We learned in Chapter 10 that lattice vibrations in a metal always give rise to a finite resistivity and that it disappears only when the metal resumes perfectly periodic ion potentials at absolute zero. However, there are many metals the resistivity of which completely vanishes at finite temperatures. Kamerlingh Onnes from the Netherlands, is famous for his success in liquefying helium for the first time in 1908. During his extensive studies on the electrical resistivity of various metals by immersing them in liquid helium, he happened to discover in 1911 that the resistivity of mercury suddenly drops to zero at 4.2K, the boiling point of liquid helium at 1 atmospheric pressure. This is the superconducting phenomenon discovered three years after his helium liquefaction.

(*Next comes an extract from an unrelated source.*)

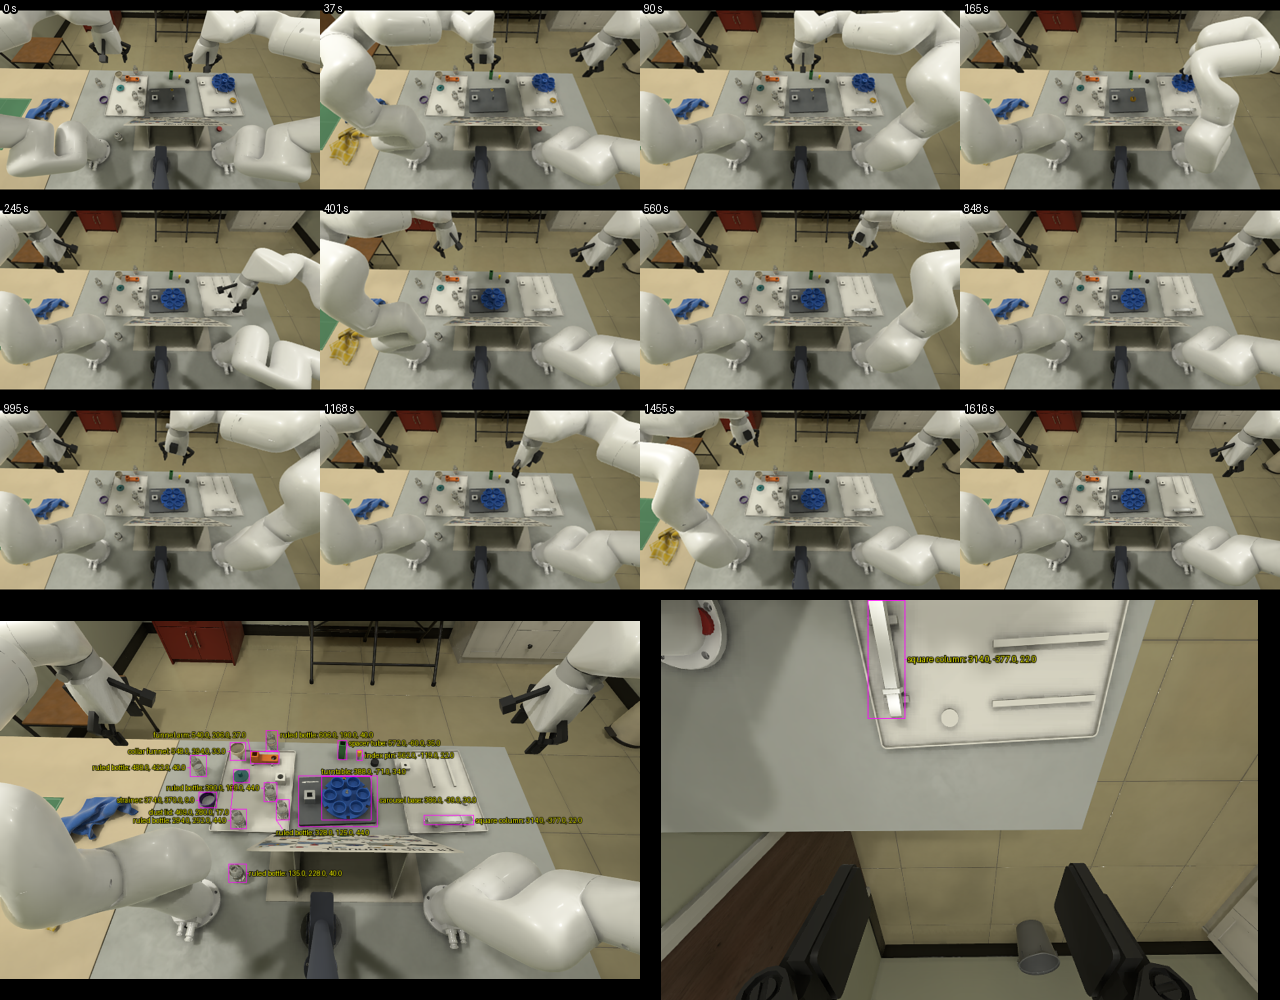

Since then, superconductivity has been discovered in many metals, alloys and compounds. As listed in Table 12.1, the value of the superconducting transition temperature Tc of elements in the periodic table is always less than 10K. Many researchers have attempted to synthesize new superconductors with as high a Tc value as possible. In 1986, Bednorz and Müler revealed that the electrical resistivity of La–Ba–Cu–O sharply dropped at about 35K and vanished below about 13K and pointed out the possibility of synthesizing a new high-Tc superconducting oxide. Their work opened up a new era for the research of high-Tc superconductors and the Nobel Prize in physics was awarded to them in 1987 for their discovery.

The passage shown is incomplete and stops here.